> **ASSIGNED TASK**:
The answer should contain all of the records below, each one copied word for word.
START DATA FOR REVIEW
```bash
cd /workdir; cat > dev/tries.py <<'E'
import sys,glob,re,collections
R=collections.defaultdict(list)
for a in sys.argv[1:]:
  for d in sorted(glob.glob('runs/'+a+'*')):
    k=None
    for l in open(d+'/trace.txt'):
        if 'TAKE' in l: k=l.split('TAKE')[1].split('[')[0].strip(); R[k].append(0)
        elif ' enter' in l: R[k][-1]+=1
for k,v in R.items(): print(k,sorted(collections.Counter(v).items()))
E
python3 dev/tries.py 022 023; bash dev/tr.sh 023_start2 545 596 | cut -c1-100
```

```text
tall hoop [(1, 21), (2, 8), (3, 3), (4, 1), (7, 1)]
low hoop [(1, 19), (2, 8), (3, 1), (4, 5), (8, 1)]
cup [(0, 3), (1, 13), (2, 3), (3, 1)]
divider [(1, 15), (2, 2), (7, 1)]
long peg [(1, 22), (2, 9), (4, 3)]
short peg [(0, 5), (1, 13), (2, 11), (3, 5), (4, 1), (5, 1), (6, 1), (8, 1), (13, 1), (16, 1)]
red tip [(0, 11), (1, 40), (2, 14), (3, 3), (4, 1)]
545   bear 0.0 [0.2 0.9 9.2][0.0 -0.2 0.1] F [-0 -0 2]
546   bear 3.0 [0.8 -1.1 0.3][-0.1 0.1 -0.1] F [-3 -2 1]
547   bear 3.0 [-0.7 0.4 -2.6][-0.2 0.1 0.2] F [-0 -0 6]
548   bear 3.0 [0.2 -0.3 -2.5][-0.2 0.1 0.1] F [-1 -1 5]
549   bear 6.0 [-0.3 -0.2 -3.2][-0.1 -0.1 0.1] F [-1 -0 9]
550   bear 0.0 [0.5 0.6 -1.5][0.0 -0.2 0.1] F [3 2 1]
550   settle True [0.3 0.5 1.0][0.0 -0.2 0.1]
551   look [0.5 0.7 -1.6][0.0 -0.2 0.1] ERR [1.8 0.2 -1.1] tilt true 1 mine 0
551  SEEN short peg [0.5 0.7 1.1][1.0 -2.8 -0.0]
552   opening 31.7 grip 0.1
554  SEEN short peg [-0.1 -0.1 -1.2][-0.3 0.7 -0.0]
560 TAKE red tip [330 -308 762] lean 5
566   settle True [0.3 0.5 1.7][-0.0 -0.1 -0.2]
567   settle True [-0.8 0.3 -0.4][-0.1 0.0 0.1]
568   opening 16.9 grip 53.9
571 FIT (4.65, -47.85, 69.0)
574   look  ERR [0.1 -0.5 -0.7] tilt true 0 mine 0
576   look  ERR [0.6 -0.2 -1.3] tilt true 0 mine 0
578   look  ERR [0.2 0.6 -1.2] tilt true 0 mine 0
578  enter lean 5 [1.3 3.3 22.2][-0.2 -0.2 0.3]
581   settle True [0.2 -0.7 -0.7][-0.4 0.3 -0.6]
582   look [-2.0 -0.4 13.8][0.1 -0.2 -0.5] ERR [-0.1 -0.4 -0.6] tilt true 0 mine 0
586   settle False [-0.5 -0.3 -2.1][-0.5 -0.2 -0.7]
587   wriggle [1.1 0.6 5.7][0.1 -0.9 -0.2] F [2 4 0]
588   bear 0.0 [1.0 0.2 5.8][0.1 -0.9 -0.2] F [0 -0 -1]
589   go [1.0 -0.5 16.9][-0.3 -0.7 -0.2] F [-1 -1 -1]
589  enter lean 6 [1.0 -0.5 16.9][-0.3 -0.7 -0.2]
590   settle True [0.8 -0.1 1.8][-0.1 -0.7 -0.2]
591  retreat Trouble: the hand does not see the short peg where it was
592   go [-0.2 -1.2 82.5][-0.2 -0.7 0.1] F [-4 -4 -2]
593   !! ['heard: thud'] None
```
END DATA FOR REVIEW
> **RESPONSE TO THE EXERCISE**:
```bash
cd /workdir; cat > dev/tries.py <<'E'
import sys,glob,re,collections
R=collections.defaultdict(list)
for a in sys.argv[1:]:
  for d in sorted(glob.glob('runs/'+a+'*')):
    k=None
    for l in open(d+'/trace.txt'):
        if 'TAKE' in l: k=l.split('TAKE')[1].split('[')[0].strip(); R[k].append(0)
        elif ' enter' in l: R[k][-1]+=1
for k,v in R.items(): print(k,sorted(collections.Counter(v).items()))
E
python3 dev/tries.py 022 023; bash dev/tr.sh 023_start2 545 596 | cut -c1-100
```

```text
tall hoop [(1, 21), (2, 8), (3, 3), (4, 1), (7, 1)]
low hoop [(1, 19), (2, 8), (3, 1), (4, 5), (8, 1)]
cup [(0, 3), (1, 13), (2, 3), (3, 1)]
divider [(1, 15), (2, 2), (7, 1)]
long peg [(1, 22), (2, 9), (4, 3)]
short peg [(0, 5), (1, 13), (2, 11), (3, 5), (4, 1), (5, 1), (6, 1), (8, 1), (13, 1), (16, 1)]
red tip [(0, 11), (1, 40), (2, 14), (3, 3), (4, 1)]
545   bear 0.0 [0.2 0.9 9.2][0.0 -0.2 0.1] F [-0 -0 2]
546   bear 3.0 [0.8 -1.1 0.3][-0.1 0.1 -0.1] F [-3 -2 1]
547   bear 3.0 [-0.7 0.4 -2.6][-0.2 0.1 0.2] F [-0 -0 6]
548   bear 3.0 [0.2 -0.3 -2.5][-0.2 0.1 0.1] F [-1 -1 5]
549   bear 6.0 [-0.3 -0.2 -3.2][-0.1 -0.1 0.1] F [-1 -0 9]
550   bear 0.0 [0.5 0.6 -1.5][0.0 -0.2 0.1] F [3 2 1]
550   settle True [0.3 0.5 1.0][0.0 -0.2 0.1]
551   look [0.5 0.7 -1.6][0.0 -0.2 0.1] ERR [1.8 0.2 -1.1] tilt true 1 mine 0
551  SEEN short peg [0.5 0.7 1.1][1.0 -2.8 -0.0]
552   opening 31.7 grip 0.1
554  SEEN short peg [-0.1 -0.1 -1.2][-0.3 0.7 -0.0]
560 TAKE red tip [330 -308 762] lean 5
566   settle True [0.3 0.5 1.7][-0.0 -0.1 -0.2]
567   settle True [-0.8 0.3 -0.4][-0.1 0.0 0.1]
568   opening 16.9 grip 53.9
571 FIT (4.65, -47.85, 69.0)
574   look  ERR [0.1 -0.5 -0.7] tilt true 0 mine 0
576   look  ERR [0.6 -0.2 -1.3] tilt true 0 mine 0
578   look  ERR [0.2 0.6 -1.2] tilt true 0 mine 0
578  enter lean 5 [1.3 3.3 22.2][-0.2 -0.2 0.3]
581   settle True [0.2 -0.7 -0.7][-0.4 0.3 -0.6]
582   look [-2.0 -0.4 13.8][0.1 -0.2 -0.5] ERR [-0.1 -0.4 -0.6] tilt true 0 mine 0
586   settle False [-0.5 -0.3 -2.1][-0.5 -0.2 -0.7]
587   wriggle [1.1 0.6 5.7][0.1 -0.9 -0.2] F [2 4 0]
588   bear 0.0 [1.0 0.2 5.8][0.1 -0.9 -0.2] F [0 -0 -1]
589   go [1.0 -0.5 16.9][-0.3 -0.7 -0.2] F [-1 -1 -1]
589  enter lean 6 [1.0 -0.5 16.9][-0.3 -0.7 -0.2]
590   settle True [0.8 -0.1 1.8][-0.1 -0.7 -0.2]
591  retreat Trouble: the hand does not see the short peg where it was
592   go [-0.2 -1.2 82.5][-0.2 -0.7 0.1] F [-4 -4 -2]
593   !! ['heard: thud'] None
```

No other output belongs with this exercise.